(By Rich Bieglmeier)
Tempur Pedic International Inc. (
TPX) is the third stock from iStock's money flow list. The memory-foam mattress maker's stock has been cold in more ways than one.
TPX has been rough on investors, and some say
your love life.
Last week, TPX experienced $48 million dollars in net buying, or nearly 3% of its market cap. Perhaps the interest can be attributed to short covering as the stock fell out of bed following management cuts to revenue and profit targets.
On June 6th, the company announced that it expects to earn $2.70 per share, down from $3.80 to $3.95, and sales of about $1.43 billion, lower than its previous estimate of $1.6 billion to $1.65 billion.
Following June's unwelcome news, shares dropped from $42 and changed to $22 and change, but the nightmare dates back to April 18th when the stock closed at of $87.26. Today, TPX is trading a touch above $24.
The question now is whether it's time to buy or go to sleep on the stock.

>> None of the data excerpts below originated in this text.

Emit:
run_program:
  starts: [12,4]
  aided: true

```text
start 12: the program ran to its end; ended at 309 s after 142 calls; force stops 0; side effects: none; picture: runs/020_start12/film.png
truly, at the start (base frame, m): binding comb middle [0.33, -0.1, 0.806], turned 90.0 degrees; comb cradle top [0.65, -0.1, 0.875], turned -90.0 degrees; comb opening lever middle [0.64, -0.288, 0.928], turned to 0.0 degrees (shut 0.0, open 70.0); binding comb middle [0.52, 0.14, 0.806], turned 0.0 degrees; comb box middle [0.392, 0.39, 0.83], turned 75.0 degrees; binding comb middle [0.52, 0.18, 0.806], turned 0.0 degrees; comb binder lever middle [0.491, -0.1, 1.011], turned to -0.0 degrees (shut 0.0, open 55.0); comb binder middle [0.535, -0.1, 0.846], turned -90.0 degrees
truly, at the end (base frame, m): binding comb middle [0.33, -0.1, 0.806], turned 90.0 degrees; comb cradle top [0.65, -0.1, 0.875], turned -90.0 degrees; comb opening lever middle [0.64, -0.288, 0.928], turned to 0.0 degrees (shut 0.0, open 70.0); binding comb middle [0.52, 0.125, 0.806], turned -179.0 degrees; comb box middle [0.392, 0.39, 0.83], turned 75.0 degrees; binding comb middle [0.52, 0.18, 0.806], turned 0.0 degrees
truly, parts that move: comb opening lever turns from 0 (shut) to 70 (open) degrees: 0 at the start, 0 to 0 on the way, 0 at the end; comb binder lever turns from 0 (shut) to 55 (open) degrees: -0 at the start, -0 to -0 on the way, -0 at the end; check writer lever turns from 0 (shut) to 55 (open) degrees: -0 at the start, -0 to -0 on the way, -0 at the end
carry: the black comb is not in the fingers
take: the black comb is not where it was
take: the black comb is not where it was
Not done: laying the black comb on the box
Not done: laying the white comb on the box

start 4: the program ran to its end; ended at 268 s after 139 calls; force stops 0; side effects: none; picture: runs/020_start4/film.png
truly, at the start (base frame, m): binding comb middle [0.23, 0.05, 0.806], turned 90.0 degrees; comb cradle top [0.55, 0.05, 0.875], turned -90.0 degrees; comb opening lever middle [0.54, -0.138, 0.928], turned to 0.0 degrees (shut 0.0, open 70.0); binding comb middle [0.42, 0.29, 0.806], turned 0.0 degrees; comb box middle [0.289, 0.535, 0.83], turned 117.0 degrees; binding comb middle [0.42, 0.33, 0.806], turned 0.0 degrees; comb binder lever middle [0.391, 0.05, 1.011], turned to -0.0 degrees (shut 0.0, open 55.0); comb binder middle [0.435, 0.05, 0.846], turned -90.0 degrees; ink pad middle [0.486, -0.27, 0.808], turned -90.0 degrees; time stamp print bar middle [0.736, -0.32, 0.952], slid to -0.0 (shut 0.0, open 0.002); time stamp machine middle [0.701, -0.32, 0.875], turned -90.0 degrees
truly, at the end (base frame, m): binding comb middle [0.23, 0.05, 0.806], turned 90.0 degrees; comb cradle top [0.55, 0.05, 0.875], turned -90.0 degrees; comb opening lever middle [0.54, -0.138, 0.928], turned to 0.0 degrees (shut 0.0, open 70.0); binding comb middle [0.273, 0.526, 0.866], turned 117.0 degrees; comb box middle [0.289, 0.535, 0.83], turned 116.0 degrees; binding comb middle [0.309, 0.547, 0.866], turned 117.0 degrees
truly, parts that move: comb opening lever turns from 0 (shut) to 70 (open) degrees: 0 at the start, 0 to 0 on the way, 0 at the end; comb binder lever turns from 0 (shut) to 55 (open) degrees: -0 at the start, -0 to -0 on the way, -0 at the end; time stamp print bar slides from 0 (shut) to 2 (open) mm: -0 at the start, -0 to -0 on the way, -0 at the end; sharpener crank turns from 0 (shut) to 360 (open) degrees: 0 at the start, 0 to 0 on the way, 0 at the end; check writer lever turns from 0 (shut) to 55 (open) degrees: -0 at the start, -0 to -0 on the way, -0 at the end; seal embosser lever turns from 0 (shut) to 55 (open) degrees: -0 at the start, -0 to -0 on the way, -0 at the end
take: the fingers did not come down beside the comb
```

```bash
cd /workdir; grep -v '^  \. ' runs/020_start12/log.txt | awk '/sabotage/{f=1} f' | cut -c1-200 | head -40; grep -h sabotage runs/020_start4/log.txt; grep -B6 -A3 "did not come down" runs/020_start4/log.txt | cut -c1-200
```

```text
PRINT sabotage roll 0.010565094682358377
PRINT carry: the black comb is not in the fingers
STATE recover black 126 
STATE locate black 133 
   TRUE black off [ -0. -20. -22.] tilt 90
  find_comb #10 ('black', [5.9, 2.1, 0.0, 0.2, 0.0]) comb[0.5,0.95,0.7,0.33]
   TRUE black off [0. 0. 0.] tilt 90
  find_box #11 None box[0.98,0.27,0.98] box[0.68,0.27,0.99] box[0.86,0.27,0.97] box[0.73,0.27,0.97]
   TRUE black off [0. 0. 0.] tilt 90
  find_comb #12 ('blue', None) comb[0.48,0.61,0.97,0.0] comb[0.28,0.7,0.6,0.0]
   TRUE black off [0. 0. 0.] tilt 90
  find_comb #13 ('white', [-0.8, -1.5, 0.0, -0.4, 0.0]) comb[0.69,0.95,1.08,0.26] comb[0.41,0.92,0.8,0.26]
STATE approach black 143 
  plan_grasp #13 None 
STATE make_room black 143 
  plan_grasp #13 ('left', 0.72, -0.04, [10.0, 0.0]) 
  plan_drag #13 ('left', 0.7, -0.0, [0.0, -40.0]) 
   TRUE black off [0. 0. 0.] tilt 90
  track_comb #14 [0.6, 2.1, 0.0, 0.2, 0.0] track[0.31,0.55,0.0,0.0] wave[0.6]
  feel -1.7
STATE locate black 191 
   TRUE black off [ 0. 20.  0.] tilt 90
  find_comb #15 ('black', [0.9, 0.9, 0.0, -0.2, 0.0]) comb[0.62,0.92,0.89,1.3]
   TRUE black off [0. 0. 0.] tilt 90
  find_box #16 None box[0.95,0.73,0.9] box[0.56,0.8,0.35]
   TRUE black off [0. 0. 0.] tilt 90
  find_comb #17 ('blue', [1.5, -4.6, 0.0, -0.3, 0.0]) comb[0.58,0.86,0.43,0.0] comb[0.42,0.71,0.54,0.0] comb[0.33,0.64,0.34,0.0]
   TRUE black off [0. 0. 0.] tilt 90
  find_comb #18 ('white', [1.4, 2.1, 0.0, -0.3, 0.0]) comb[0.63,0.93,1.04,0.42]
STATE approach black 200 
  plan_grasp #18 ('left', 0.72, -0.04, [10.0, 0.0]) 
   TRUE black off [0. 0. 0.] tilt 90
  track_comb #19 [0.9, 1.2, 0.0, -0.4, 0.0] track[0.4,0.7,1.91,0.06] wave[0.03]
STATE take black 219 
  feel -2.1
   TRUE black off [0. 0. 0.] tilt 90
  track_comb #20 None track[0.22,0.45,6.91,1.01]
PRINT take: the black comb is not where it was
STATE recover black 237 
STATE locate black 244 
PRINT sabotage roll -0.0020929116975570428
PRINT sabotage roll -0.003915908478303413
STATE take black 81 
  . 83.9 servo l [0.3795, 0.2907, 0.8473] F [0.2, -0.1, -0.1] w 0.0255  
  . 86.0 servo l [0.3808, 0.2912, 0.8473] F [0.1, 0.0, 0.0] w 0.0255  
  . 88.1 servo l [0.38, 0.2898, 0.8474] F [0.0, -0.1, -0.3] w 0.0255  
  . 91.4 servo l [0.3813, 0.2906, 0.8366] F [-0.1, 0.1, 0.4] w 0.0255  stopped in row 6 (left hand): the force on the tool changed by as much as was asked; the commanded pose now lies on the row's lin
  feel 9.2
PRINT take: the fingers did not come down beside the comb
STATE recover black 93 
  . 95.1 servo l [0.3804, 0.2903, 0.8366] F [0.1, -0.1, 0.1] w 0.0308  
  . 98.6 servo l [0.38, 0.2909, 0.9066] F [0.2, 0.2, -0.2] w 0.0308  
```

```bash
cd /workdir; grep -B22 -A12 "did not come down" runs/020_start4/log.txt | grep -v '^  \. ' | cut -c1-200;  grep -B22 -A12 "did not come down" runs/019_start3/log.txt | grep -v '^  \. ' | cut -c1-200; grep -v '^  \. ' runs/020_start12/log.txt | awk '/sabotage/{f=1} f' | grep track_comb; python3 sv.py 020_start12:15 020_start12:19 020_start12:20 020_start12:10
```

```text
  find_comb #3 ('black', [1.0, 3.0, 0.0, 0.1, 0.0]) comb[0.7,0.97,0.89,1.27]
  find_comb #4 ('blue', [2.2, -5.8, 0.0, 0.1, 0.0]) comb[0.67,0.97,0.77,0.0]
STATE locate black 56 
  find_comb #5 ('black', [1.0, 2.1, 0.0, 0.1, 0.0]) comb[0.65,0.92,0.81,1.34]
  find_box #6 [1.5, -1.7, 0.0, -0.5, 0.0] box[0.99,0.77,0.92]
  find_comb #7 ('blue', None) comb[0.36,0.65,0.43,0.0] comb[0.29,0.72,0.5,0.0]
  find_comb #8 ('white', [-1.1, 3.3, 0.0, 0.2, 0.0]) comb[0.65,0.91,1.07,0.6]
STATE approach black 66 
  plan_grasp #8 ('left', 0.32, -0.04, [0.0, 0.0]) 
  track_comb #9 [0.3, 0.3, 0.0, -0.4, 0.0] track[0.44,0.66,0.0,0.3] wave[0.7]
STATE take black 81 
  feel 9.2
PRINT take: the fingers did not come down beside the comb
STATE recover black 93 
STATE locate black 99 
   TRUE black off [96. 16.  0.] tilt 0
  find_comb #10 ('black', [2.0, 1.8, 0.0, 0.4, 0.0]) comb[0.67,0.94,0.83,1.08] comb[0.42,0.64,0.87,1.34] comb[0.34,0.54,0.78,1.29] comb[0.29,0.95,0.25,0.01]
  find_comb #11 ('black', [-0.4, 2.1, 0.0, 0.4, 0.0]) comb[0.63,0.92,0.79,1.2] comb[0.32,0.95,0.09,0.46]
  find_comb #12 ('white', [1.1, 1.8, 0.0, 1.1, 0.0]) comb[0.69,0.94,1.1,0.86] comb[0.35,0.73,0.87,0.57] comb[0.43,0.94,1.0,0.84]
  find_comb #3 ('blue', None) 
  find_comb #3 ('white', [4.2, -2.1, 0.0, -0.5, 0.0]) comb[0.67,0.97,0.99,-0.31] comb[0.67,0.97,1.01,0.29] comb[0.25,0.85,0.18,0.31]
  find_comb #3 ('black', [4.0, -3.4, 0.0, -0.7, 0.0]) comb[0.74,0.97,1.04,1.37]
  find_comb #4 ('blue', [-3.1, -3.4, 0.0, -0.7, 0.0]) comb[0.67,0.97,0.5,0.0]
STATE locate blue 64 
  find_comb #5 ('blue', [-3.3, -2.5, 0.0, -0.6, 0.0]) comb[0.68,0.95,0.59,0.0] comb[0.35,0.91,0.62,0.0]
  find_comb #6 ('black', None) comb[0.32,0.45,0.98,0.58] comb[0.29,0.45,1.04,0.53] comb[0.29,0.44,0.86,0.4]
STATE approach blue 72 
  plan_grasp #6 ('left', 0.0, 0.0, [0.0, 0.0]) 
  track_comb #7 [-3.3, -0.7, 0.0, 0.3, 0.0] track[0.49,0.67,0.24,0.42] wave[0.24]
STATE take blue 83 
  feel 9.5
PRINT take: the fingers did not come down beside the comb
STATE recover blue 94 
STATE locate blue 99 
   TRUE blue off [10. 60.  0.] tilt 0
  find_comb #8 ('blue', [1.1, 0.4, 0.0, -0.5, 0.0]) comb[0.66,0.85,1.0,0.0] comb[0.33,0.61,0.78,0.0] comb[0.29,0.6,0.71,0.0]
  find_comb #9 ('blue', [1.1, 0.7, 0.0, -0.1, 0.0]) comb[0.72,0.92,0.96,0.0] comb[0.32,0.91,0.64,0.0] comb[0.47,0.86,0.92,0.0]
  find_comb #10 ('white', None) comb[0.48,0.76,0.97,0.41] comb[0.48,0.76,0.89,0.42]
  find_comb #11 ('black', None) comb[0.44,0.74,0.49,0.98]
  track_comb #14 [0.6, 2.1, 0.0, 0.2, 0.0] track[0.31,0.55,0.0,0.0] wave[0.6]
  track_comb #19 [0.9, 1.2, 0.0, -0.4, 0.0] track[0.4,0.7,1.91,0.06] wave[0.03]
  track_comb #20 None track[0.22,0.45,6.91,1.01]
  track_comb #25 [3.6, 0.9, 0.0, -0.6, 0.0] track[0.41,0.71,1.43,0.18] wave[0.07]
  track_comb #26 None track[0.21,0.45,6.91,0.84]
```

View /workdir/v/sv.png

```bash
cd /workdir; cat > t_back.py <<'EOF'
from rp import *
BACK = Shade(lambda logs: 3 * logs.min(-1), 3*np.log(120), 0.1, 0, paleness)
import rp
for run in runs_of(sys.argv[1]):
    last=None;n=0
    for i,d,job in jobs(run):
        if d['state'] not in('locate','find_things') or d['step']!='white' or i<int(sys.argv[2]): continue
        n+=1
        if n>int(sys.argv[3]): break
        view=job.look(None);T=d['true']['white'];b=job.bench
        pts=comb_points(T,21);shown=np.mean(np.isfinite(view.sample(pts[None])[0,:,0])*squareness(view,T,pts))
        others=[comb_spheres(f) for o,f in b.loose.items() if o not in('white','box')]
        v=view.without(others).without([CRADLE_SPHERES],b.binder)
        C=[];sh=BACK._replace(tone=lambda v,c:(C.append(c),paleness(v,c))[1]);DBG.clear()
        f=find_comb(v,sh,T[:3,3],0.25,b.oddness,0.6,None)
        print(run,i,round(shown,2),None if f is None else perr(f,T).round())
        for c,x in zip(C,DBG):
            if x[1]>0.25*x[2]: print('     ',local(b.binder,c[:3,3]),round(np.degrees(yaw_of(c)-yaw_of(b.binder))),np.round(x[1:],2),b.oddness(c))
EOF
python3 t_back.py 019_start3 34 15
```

Management has made their choice. Two days after the crash, Tempur Pedic Chairman Andrews McLane purchased $2.8 million of TPX stock. On the same day, the company announced that it was buying shares as a part of its $250 million share repurchase plan, of which about $200 million remains.
It is one thing to spend the company's money, but a whole another thing to put your own money on the line. Unless Mr. McLane is sleepwalking before TPX falls down the stairs again, both moves are public shows of strength and confidence.
Based on the company's current fundamentals, iStock believes the Chairman's and company's money might be well spent. Analysts believe TPX will grow its 2013 top and bottom lines by 7.6% and 12.4%, respectively. Meanwhile, shares are valued at just 7.93% of next year's profits. The discount could make the $2.8 million insider purchase worth more than $4 million (at $36 per share) this time next year.
Another valuation benefit coming from TPX's crash is that you can own shares for $1.03 per share for every dollar the company does in sales per share. Just a few weeks ago, the street believed Tempur Pedic was worth more than 4 times sales.
McLane's company still sports much higher margins than the industry average, and management effectiveness remains high based on superior return on assets and equity percentages.
From a chart perspective, iStock would like to see the stock price test its two-time closing low of $22.39 and pivot higher, or close above the gap down open of $26.71, before buying the stock.
While valuations and insider buying give us confidence that Tempur Pedic International Inc. (TPX) is likely to be higher in six to 12 months, we'd rather have the additional comfort of buying at the right time.